Com um empate, a Segunda Turma do Supremo anulou a condenação do doleiro Paulo Krug, sentenciada por Sergio Moro em 2008, no âmbito do caso Banestado.

Gilmar Mendes e Ricardo Lewandowski acolheram os argumentos da defesa de que houve quebra de imparcialidade e que ele estava impedido de julgar o caso.

Edson Fachin e Cármen Lúcia votaram contra, mas com o empate a decisão beneficiou o réu.
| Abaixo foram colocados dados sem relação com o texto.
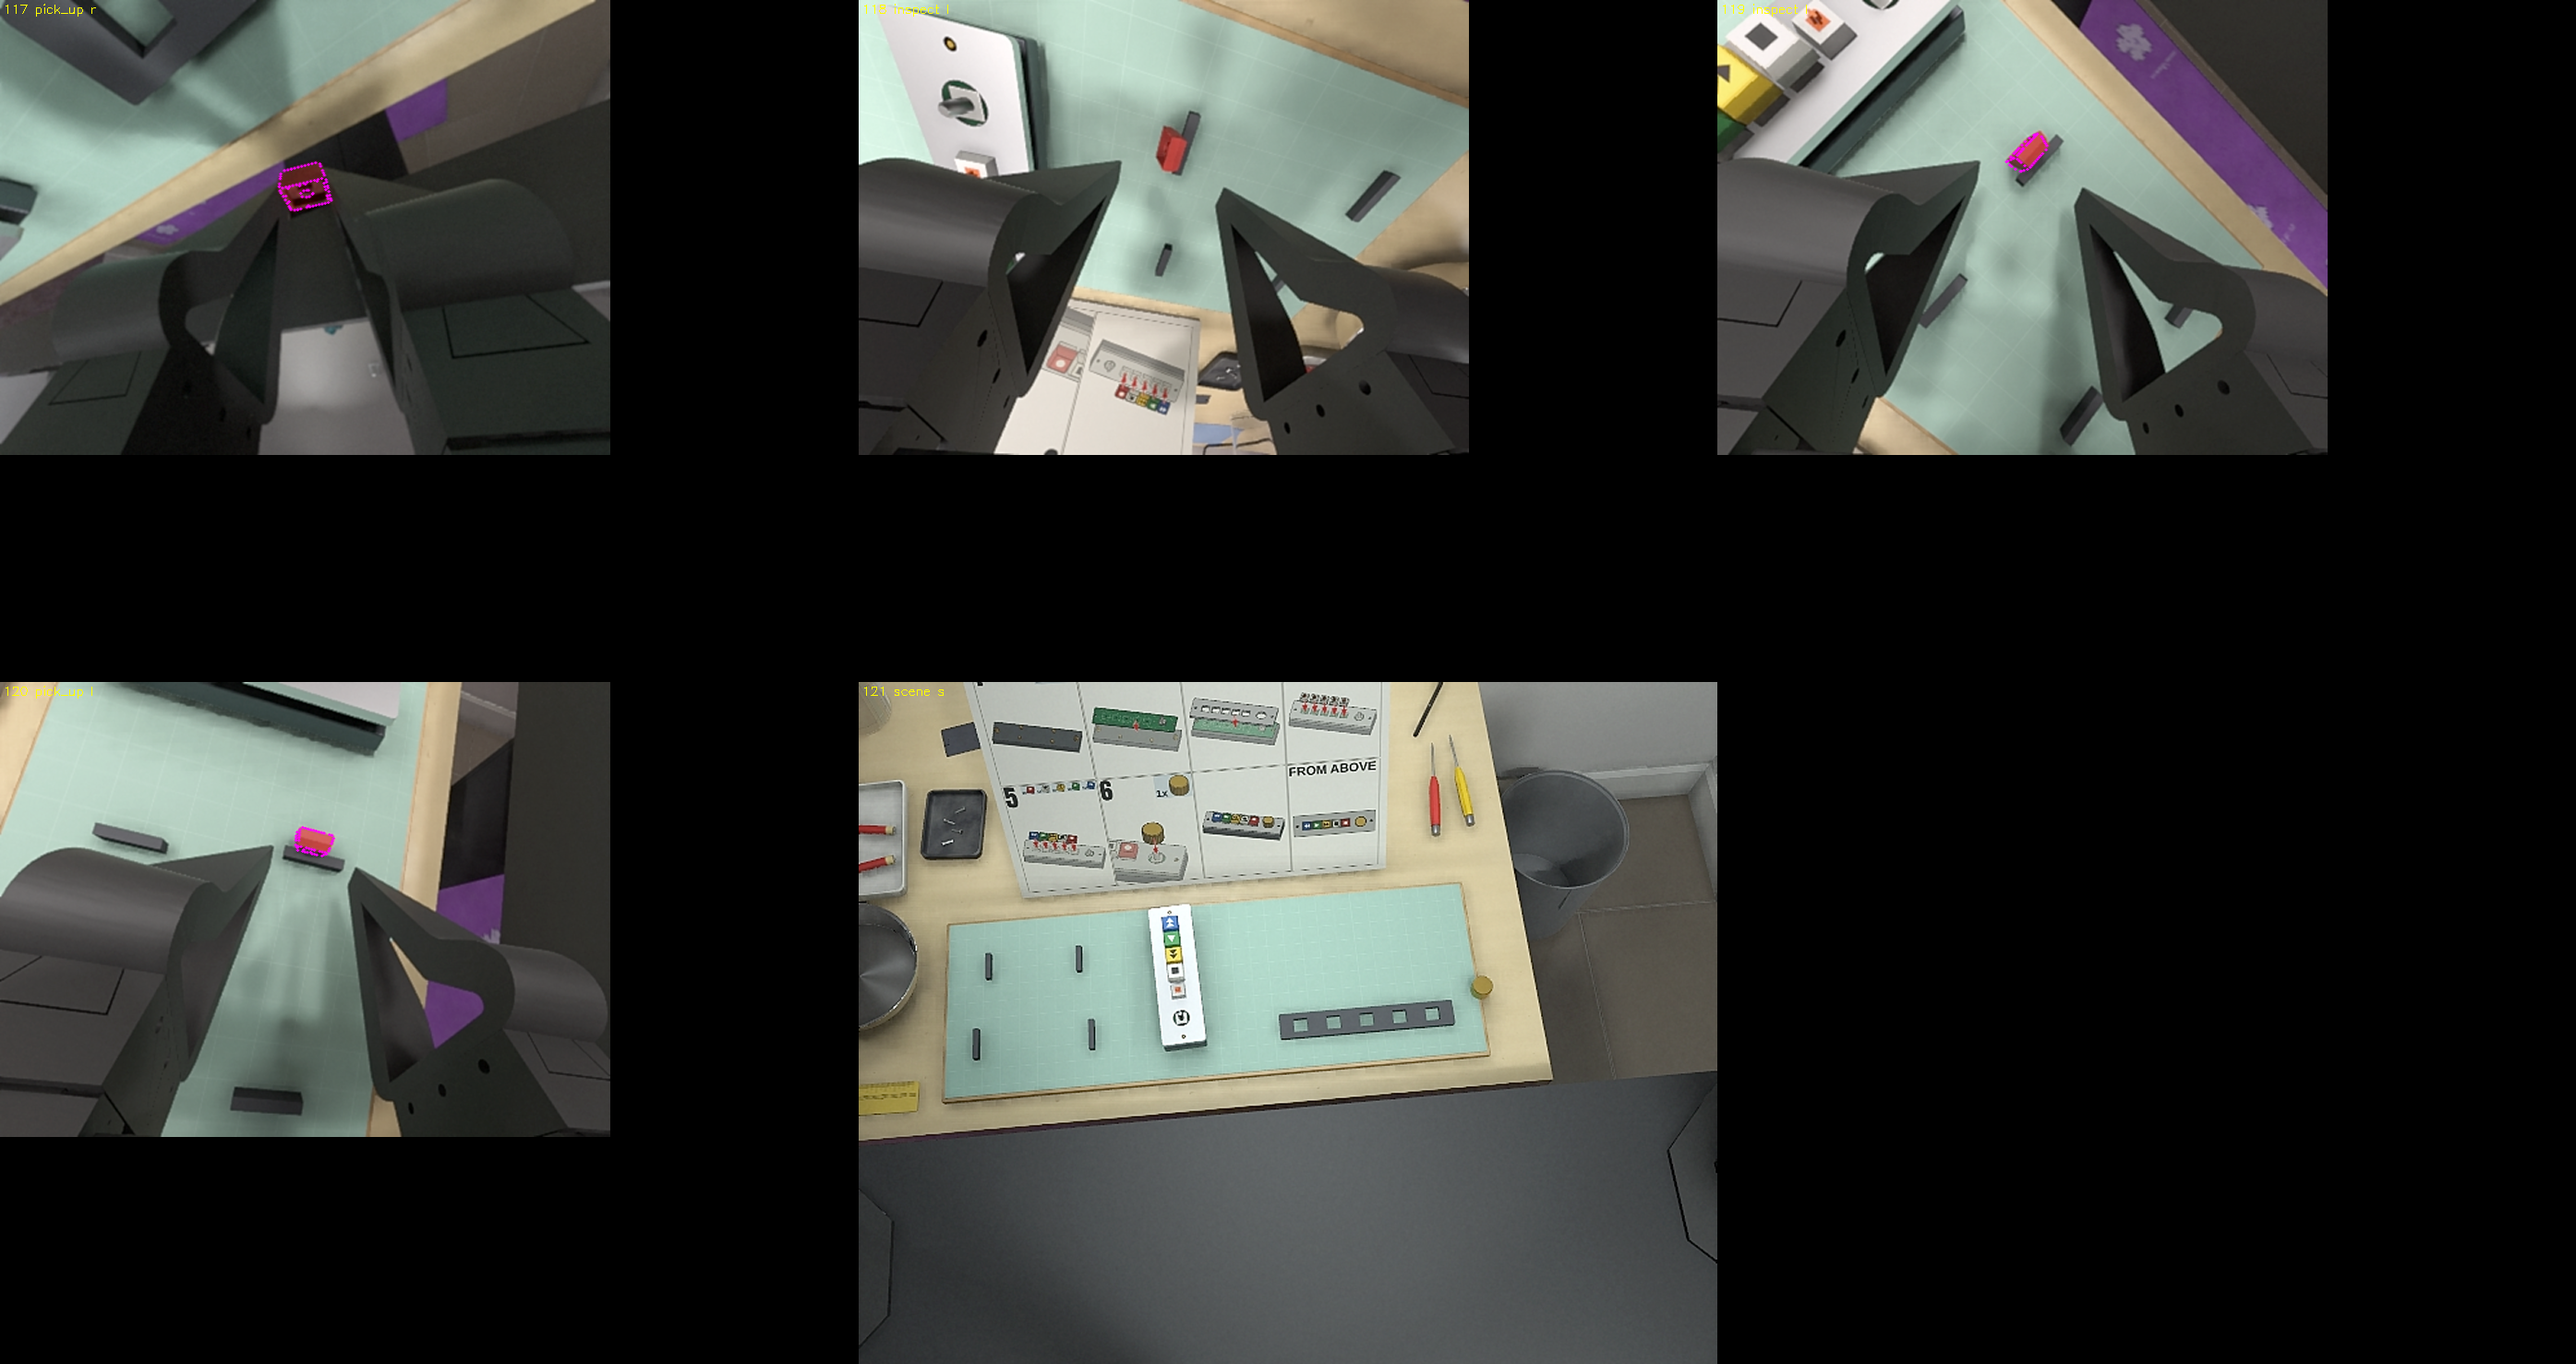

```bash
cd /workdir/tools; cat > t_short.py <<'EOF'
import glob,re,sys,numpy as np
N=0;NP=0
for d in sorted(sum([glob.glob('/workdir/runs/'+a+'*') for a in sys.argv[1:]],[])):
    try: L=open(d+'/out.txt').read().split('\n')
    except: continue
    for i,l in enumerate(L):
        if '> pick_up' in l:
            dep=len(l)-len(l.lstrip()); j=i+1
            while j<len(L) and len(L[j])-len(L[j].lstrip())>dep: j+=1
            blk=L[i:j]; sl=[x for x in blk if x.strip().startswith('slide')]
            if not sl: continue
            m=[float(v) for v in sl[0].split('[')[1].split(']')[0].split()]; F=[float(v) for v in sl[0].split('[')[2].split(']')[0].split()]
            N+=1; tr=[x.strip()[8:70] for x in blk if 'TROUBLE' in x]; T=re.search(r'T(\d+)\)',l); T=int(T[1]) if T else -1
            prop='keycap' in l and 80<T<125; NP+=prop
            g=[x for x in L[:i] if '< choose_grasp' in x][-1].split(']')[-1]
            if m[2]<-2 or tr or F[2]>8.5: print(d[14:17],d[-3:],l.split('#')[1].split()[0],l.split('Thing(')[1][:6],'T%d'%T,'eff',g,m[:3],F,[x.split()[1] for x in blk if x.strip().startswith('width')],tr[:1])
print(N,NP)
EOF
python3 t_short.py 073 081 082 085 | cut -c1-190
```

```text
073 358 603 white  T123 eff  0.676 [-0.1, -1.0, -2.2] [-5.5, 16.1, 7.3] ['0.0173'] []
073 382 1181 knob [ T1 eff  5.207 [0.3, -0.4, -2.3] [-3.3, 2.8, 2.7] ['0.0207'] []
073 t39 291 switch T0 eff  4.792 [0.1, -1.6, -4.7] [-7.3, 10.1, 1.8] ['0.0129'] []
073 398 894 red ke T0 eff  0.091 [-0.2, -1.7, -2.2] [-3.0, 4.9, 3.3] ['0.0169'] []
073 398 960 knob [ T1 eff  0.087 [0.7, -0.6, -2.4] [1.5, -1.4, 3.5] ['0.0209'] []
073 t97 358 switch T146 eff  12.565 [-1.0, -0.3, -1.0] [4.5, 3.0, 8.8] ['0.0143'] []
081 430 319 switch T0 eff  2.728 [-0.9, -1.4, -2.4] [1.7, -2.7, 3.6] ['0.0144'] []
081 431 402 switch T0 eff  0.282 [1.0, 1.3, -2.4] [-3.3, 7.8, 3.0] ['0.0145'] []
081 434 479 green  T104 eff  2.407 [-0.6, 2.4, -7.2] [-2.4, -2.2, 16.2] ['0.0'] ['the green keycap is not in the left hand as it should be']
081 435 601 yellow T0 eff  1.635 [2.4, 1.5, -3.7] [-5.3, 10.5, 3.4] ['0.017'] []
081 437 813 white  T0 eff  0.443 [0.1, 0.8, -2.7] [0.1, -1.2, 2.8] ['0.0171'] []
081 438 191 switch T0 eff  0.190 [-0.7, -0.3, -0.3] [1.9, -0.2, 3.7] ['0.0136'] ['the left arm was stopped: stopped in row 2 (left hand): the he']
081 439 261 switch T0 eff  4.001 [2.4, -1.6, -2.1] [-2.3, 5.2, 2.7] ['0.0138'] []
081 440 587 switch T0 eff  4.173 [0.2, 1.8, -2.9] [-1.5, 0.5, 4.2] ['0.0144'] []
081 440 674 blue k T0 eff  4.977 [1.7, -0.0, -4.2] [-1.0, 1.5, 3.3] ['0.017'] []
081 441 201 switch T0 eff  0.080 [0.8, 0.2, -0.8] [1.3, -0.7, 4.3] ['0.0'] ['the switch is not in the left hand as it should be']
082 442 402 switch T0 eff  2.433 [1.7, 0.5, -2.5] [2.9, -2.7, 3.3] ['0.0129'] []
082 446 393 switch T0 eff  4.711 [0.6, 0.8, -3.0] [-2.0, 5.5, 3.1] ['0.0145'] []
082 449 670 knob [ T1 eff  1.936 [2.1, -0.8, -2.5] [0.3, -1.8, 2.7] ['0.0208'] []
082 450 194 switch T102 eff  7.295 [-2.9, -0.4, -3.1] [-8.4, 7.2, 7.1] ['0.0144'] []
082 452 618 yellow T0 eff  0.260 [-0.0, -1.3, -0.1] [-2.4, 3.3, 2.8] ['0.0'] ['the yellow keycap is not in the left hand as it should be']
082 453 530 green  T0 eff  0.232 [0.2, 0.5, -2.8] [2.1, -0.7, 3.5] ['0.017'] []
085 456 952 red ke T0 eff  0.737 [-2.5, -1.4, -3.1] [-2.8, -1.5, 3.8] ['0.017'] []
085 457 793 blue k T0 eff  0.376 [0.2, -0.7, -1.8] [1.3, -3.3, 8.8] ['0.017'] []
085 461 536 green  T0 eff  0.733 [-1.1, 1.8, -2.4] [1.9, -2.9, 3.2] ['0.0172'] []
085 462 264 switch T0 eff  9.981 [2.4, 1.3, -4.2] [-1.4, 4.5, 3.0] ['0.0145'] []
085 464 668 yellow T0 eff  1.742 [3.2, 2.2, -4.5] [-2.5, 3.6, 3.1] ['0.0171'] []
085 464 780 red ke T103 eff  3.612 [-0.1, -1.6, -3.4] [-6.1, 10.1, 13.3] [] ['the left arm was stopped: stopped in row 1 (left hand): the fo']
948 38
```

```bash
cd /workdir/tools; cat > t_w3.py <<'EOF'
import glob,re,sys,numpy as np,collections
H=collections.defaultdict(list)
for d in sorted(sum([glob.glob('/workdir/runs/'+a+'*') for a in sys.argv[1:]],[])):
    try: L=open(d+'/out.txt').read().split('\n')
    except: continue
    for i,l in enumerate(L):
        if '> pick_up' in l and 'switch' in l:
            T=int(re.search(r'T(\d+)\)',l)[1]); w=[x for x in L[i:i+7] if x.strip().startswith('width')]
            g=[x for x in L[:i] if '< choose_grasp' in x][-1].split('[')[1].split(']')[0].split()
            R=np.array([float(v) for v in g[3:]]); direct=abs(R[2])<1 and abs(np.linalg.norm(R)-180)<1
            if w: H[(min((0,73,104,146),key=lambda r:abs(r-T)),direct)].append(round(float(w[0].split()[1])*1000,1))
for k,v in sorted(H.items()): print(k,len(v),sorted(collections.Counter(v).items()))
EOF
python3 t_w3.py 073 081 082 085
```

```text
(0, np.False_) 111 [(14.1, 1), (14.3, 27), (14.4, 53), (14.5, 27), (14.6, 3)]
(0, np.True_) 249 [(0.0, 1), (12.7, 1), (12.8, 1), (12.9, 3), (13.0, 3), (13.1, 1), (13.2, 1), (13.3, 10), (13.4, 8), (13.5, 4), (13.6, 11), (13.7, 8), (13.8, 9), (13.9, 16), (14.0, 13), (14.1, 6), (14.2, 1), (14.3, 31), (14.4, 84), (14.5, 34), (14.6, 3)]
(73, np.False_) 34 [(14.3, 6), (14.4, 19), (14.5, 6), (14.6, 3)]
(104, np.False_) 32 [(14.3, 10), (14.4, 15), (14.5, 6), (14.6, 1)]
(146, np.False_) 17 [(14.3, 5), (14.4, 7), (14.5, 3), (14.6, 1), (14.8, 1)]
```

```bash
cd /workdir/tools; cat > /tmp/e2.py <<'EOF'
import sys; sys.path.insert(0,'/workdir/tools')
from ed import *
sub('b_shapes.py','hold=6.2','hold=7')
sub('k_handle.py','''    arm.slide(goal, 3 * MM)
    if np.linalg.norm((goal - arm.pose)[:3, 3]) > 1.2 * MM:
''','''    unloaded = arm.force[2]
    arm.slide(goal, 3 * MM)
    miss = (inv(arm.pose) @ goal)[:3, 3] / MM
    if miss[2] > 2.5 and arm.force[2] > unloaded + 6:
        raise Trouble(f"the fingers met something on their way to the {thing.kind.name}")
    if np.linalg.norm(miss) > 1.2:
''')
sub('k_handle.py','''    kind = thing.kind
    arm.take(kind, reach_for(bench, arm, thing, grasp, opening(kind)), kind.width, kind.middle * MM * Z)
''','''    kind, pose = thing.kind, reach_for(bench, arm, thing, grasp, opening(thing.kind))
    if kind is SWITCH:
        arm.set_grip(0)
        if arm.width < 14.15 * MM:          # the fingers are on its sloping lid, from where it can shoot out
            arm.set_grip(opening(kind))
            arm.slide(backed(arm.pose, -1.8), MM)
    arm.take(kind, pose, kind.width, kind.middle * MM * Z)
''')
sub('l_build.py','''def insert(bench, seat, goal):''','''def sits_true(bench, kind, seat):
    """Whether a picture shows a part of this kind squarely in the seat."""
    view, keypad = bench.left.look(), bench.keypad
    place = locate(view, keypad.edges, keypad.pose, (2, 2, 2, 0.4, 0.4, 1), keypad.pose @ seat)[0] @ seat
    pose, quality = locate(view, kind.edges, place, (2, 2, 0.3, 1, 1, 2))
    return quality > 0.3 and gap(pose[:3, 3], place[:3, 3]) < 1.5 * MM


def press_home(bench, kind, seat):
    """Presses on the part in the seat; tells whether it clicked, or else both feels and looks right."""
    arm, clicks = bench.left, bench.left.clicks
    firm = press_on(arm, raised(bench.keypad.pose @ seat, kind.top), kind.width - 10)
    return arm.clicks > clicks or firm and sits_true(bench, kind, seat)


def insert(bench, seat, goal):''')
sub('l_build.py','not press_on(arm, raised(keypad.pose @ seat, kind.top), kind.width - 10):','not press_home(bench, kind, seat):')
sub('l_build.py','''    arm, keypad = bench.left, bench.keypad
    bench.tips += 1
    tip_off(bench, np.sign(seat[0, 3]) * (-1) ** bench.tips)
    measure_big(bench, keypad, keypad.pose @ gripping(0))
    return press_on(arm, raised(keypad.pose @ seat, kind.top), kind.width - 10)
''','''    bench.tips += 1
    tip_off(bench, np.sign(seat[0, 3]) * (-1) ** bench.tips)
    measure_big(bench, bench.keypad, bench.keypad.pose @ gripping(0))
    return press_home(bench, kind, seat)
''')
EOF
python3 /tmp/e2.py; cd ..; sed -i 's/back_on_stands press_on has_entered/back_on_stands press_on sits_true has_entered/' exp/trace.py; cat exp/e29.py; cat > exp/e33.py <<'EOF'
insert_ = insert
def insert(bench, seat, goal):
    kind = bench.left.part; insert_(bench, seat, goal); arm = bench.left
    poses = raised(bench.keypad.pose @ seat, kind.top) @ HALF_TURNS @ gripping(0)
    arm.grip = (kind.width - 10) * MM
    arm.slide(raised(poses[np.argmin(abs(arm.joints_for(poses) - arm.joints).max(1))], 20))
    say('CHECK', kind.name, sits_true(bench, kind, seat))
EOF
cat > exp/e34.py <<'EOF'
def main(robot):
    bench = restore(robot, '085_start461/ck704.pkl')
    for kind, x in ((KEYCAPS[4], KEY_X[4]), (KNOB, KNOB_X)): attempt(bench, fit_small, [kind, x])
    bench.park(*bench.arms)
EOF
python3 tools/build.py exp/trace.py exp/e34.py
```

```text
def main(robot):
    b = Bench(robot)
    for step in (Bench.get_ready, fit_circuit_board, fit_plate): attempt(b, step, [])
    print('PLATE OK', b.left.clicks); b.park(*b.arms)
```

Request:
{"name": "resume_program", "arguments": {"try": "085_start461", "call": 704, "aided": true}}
De licença médica, Celso de Mello não participou do julgamento.

Os advogados de Krug alegaram que Moro atuou como investigador, ao tomar depoimentos do doleiro Alberto Youssef sobre o esquema, no ato de homologação da delação, em 2004.

Afirmaram que, como juiz, ele deveria apenas verificar a voluntariedade da colaboração, mas que adentrou no conteúdo das acusações feitas pelo doleiro.

Além disso, antes da sentença, Moro juntou ao processo cerca de 800 páginas de documentos sobre o caso que não teriam sido pedidas pelo Ministério Público Federal.

Relator do caso no STF, Edson Fachin já havia negado monocraticamente o recurso da defesa de Krug, que já havia sido refutado no Tribunal Regional Federal da 4ª Região (TRF-4) e no STJ.

O doleiro foi condenado a 12 anos de prisão por lavagem e evasão de divisas e cumpriu 4 anos da pena no regime fechado.

“É uma decisão importantíssima, reafirma a jurisprudência do STF da existência de um sistema acusatório, que separa as funções do acusador e do juiz, de forma a garantir a imparcialidade do juiz no processo, como exige a Constituição e o Pacto de San José da Costa Rica”, disse o advogado Cal Garcia após o julgamento.

 

A cama já está preparada para anular a condenação de Lula no caso do triplex, imposta por Moro e confirmada em três instâncias.

EX-JUIZ EMITE NOTA

Sergio Moro comentou, em nota, a decisão da Segunda Turma do STF que anulou uma condenação que proferiu em 2008 no caso Banestado, por quebra de imparcialidade.

“Em toda minha trajetória como Juiz Federal, sempre agi com imparcialidade, equilíbrio, discrição e ética, como pressupõe a atuação de qualquer magistrado”, afirmou.

 “No caso específico, apenas utilizei o poder de instrução probatória complementar previsto nos artigos 156, II, e 404 do Código de processo penal, mandando juntar aos autos documentos necessários ao julgamento da causa”, diz o ex-juiz na nota.

“Foi uma atuação regular, reconhecida e confirmada pelo TRF4 e pelo Superior Tribunal de Justiça e agora recebeu um julgamento dividido no STF que favoreceu o condenado.”

Mais cedo, com um empate, a Segunda Turma anulou a condenação do doleiro Paulo Kruger.

A defesa alegou que Moro atuou como investigador, ao interrogar o doleiro Alberto Youssef em profundidade sobre o esquema de lavagem antes de homologar sua delação premiada.

Além disso, teria juntado ao processo, antes da sentença, documentos do caso não pedidos pelo Ministério Público Federal.